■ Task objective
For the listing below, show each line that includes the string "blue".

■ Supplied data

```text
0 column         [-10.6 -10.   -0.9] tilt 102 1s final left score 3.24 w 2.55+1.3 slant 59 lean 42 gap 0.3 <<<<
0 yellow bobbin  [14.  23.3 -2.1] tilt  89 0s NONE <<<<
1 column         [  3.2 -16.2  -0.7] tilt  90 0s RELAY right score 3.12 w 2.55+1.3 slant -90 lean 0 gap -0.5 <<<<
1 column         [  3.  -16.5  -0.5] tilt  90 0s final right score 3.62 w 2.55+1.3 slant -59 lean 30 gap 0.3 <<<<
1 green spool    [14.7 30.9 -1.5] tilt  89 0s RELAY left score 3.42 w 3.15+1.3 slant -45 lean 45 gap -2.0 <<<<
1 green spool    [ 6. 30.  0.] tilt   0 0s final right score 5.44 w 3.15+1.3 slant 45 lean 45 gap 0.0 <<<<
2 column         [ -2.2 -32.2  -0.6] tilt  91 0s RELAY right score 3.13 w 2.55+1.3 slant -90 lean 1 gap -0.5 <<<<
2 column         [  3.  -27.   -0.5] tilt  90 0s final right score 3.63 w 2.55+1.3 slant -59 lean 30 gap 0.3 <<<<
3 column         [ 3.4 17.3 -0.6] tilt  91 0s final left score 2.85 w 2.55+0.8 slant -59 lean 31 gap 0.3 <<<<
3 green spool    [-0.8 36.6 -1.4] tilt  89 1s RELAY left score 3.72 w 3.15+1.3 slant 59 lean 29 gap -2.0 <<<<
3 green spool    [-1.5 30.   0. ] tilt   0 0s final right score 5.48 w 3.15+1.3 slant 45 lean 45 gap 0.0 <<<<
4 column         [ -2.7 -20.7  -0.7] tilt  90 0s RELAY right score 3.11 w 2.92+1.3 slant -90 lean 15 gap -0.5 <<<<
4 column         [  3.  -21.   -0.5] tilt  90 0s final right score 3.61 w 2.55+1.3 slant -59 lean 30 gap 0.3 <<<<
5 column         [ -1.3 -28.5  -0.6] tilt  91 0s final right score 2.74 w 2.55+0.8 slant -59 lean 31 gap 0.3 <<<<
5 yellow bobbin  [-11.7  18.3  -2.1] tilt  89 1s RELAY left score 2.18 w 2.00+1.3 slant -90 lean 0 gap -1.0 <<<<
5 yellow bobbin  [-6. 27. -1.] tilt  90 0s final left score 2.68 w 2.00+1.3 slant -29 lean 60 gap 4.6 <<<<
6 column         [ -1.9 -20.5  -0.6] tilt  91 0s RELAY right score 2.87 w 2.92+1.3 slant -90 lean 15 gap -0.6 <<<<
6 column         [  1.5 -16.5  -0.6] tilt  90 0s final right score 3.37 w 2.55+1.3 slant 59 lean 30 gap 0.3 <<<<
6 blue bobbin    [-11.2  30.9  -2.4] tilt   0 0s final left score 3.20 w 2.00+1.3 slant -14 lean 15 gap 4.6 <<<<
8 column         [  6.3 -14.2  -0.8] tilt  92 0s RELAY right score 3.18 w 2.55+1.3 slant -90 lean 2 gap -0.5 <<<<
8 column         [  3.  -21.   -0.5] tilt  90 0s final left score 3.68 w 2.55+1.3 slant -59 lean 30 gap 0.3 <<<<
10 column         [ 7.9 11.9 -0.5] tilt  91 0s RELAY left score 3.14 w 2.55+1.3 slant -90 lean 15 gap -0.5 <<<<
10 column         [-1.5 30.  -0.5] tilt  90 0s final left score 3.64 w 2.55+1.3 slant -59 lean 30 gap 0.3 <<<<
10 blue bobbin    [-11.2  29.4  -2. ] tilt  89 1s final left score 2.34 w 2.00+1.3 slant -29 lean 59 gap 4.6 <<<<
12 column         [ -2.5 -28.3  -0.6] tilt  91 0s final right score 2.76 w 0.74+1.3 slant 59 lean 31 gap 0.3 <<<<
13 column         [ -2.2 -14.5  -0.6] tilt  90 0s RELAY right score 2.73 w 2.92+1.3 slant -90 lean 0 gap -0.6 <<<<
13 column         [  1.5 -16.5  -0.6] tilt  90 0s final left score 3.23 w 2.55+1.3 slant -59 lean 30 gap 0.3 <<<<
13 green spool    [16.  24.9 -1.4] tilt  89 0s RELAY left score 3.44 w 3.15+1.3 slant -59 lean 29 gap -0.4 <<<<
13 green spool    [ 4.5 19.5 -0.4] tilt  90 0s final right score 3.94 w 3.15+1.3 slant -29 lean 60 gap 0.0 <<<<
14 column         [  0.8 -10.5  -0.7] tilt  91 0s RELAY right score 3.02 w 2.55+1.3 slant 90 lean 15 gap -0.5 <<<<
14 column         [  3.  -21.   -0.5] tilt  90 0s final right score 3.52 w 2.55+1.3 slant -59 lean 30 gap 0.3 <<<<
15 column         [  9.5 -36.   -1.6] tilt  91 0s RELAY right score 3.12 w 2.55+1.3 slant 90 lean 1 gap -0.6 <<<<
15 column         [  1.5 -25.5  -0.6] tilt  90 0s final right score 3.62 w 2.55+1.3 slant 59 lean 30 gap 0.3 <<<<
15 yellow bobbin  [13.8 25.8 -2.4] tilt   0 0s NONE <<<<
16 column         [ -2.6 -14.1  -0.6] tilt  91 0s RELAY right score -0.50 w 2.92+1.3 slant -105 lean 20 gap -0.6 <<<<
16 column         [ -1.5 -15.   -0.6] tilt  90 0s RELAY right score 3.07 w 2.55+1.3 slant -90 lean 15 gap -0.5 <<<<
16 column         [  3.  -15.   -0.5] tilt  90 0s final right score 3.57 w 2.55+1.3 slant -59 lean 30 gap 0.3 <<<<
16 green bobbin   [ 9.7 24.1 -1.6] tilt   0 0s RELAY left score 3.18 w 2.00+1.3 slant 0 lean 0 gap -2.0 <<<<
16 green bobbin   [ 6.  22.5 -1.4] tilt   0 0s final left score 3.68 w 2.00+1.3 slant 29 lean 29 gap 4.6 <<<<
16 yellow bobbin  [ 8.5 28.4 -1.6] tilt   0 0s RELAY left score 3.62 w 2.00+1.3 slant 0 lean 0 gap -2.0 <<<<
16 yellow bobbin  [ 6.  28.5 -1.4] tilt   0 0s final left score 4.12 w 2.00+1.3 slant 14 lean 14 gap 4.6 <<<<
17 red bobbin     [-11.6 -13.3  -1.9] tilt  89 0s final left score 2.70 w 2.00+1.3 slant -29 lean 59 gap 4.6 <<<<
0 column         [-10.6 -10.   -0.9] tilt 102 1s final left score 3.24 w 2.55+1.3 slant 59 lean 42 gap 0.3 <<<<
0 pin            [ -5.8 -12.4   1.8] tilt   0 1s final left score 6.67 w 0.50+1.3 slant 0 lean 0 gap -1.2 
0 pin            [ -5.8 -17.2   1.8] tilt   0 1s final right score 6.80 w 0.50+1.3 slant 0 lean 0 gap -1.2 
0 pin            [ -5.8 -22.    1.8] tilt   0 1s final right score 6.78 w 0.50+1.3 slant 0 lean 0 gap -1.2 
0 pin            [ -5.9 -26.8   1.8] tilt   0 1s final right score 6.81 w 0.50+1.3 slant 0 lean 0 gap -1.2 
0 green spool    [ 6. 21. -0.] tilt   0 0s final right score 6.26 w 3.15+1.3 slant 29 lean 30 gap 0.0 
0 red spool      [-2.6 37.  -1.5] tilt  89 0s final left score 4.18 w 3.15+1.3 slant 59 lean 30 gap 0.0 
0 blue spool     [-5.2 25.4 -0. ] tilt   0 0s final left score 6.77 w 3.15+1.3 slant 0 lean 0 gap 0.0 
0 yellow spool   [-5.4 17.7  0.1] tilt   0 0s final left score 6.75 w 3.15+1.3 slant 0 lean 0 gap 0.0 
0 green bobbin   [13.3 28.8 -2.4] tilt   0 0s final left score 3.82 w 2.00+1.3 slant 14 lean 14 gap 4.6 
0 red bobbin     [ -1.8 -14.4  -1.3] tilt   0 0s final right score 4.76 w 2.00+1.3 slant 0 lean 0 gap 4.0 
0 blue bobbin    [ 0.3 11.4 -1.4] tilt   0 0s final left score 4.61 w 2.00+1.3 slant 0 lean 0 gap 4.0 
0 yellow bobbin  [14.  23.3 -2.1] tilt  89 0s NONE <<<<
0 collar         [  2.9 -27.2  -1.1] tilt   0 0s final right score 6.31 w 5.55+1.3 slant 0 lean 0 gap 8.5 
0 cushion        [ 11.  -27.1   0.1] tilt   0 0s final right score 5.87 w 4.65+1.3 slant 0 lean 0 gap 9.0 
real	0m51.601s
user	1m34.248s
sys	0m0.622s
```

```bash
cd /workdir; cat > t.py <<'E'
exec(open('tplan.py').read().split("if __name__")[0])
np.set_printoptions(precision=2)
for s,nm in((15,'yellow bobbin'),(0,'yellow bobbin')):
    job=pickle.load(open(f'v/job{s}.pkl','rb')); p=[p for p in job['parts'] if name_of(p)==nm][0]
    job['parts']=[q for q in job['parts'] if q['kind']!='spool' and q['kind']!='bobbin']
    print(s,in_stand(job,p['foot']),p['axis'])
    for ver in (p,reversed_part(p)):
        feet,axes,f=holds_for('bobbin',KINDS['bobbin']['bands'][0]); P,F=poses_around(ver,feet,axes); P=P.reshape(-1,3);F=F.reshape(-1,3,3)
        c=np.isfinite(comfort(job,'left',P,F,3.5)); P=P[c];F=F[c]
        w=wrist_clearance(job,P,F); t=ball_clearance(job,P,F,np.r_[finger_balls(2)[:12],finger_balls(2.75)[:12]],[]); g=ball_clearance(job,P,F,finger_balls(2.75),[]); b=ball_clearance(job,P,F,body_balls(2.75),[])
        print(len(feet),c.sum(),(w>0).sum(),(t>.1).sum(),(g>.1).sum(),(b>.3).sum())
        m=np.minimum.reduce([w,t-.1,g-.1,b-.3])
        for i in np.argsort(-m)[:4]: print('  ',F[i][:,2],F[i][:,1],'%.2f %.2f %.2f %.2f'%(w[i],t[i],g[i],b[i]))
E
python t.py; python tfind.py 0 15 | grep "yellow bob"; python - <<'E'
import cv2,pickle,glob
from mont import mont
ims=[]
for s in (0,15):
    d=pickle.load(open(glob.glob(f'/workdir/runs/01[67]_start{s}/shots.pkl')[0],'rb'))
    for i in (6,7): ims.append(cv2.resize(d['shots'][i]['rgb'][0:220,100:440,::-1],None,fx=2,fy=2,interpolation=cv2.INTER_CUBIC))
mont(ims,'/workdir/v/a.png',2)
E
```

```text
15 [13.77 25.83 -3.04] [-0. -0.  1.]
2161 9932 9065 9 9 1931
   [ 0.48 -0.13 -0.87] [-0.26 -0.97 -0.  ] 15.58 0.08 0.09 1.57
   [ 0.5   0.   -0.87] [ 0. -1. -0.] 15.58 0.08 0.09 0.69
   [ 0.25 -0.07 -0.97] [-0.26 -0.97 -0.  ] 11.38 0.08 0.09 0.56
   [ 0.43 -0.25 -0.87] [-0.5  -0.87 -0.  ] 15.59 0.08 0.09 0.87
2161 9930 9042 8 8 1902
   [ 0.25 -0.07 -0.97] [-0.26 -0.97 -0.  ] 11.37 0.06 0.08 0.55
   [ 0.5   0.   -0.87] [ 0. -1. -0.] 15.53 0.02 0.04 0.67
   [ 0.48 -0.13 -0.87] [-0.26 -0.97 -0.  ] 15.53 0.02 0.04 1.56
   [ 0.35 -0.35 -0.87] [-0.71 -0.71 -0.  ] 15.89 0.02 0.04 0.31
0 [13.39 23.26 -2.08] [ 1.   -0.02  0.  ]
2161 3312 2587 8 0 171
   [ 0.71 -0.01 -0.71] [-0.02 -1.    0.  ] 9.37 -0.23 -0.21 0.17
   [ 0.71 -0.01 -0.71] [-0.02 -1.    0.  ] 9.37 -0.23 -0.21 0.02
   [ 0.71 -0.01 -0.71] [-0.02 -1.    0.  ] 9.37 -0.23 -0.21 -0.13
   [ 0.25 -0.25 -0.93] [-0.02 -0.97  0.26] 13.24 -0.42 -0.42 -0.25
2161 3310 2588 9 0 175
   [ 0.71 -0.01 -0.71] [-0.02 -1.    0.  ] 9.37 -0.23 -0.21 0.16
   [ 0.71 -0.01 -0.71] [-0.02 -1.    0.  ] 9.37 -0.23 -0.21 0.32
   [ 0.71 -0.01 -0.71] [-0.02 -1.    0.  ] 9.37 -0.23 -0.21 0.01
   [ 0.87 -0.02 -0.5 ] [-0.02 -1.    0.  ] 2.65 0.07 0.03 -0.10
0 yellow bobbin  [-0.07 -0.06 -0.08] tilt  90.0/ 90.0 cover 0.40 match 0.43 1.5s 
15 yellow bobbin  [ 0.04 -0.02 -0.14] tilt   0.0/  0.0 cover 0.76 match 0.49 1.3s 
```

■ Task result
6 blue bobbin    [-11.2  30.9  -2.4] tilt   0 0s final left score 3.20 w 2.00+1.3 slant -14 lean 15 gap 4.6 <<<<
10 blue bobbin    [-11.2  29.4  -2. ] tilt  89 1s final left score 2.34 w 2.00+1.3 slant -29 lean 59 gap 4.6 <<<<
0 blue spool     [-5.2 25.4 -0. ] tilt   0 0s final left score 6.77 w 3.15+1.3 slant 0 lean 0 gap 0.0 
0 blue bobbin    [ 0.3 11.4 -1.4] tilt   0 0s final left score 4.61 w 2.00+1.3 slant 0 lean 0 gap 4.0 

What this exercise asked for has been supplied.